“Mi sueño es que los chicos salgan adelante"

Oti, encargada del merendero “Las tacitas poderosas”, Barrio 21-24

UNICEF
Oti
Unicef_Widnicky
26 Junio 2020

Sabe que los chicos y las chicas del barrio la necesitan. Por eso se levanta cada mañana con fuerza y buen ánimo. “Tengo que estar para ellos. Ese es mi día a día”, cuenta emocionada. Oti tiene 45 años y hace catorce que está en la 21-24, en el sector San Blas. Cuando llegó con sus dos hijos, Nelson (23) y Hernán (14), esta parte del barrio era un basural, pegado al Riachuelo, y poco a poco fueron construyendo su casa con chapas, bolsas de basura y madera. Hoy vive con ellos y su pareja a pocas metros del merendero “Las tacitas poderosas”, su lugar en el mundo, un espacio pequeño, muy cuidado y prolijo que ella misma donó hace tres años.

Desde el comienzo de la pandemia por COVID 19, de lunes a sábado van a buscar la merienda 200 familias. Los fines de semana también preparan el almuerzo, hacen guiso o polenta con salsa, empiezan a trabajar a las 8.30 para que al mediodía todo esté listo para entregar.
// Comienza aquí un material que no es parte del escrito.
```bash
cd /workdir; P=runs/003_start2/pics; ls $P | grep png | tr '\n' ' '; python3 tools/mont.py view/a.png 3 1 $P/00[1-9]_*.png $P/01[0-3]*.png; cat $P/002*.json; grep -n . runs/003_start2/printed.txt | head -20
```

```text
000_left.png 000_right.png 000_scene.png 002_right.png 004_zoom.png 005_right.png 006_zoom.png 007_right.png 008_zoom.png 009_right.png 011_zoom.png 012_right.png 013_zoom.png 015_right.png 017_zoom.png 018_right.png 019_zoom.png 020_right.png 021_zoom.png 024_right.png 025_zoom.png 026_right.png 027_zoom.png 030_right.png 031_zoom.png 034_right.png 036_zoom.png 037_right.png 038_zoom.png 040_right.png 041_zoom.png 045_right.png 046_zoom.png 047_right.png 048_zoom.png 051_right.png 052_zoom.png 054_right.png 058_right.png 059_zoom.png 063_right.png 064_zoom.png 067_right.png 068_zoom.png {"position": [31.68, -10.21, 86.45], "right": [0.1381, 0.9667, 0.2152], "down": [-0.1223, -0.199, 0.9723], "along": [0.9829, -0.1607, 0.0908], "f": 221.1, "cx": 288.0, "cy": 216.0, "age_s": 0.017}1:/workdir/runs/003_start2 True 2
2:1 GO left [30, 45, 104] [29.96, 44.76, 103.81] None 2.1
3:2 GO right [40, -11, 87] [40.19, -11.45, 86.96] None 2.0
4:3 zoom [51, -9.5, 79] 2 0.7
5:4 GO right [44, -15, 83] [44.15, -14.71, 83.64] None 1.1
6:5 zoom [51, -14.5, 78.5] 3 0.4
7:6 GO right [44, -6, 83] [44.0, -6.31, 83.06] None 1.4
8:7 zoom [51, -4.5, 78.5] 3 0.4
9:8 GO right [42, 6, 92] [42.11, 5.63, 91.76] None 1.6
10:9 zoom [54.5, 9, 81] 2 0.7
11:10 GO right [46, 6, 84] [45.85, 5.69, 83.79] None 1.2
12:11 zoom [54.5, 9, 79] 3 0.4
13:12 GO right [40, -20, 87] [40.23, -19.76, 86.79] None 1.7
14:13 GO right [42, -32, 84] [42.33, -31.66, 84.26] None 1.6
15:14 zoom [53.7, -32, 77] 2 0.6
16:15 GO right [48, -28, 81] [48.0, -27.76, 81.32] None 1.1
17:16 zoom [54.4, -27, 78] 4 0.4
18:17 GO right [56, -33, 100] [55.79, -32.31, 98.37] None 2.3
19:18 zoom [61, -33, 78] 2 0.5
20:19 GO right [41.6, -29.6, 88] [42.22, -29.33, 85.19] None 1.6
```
Cada día, después de tomarse la temperatura, rociar lavandina en la suela de los zapatos, alcohol en la ropa, higienizar a fondo el lugar, lavarse las manos y calzarse guantes y barbijo, se dedican de lleno y con el corazón a su tarea. “Empezamos de la necesidad. Acá no se trata de comida nada más, porque llegan chicos con muchos problemas, que sufren violencia en sus casas, eso me lastima porque yo lo viví. Es una contención para ellos este espacio, más ahora que no están yendo a la escuela, se ponen muy contentos cuando llegan cosas como ahora gracias a UNICEF”, asegura.

oti en acción
UNICEF/Widnicky

Antes se acercaban menos vecinos y vecinas, y las raciones solían alcanzar para todos. Entre Oti y los voluntarios de La Poderosa podían planear la semana con las donaciones y algún que otro pedido a los negocios del barrio, pero a partir de marzo la demanda se cuadruplicó. No es que antes fuera sencillo, muchas de las donaciones eran sobras o productos vencidos o próximos a vencer, no era tan frecuente tener comida fresca. “Cuando hay mandarina, pera o manzana, los chicos miren de otra manera, se sorprenden. A mí me hace sentir muy bien poder ayudar a las familias porque con esta pandemia no sé qué pasaría si este espacio no estuviera. Ahí sentí muy importante este lugar para la gente, que se multiplicó, y eso me asustó un poco porque no estábamos preparados para recibir tantas personas. Ahora pienso qué importante es la ayuda de UNICEF porque sino no sé qué pasaría con nosotros”, confiesa.

Además de encargarse de la cocina y coordinar las reuniones y los turnos entre los voluntarios, Oti había empezado a organizar un espacio de mujeres, ya había repartido los flyers, pero el coronavirus puso en pausa todo. La violencia intrafamiliar ya estaba muy presente en el barrio, pero a partir del aislamiento se agravó. Ella lo sabe bien, lo vivió en carne propia cuando vivía en Paraguay y gracias a la ayuda de otras mujeres se pudo recuperar, por eso siente que ahora es su turno de escuchar a un montón de vecinas que si saben que alguien las va a acompañar, pueden sentirse más fuertes y contar sus historias.

Mientras revuelve la olla gigante de mate cocido con leche y afuera ya se empiezan a escuchar las primeras risas de los chicos y las chicas de San Blas, Oti cuenta que quiere que el merendero progrese, que crezca para que pueda haber apoyo escolar y talleres. Después, tímida, comparte su sueño, inmenso y hermoso.

Que los chicos salgan adelante porque son nuestro futuro acá, que aprendan, sean profesionales. Lo que más quiero es tener en este barrio una universidad, que quede como historia que acá hay una, porque muchos no tienen su pasaje para ir a estudiar”.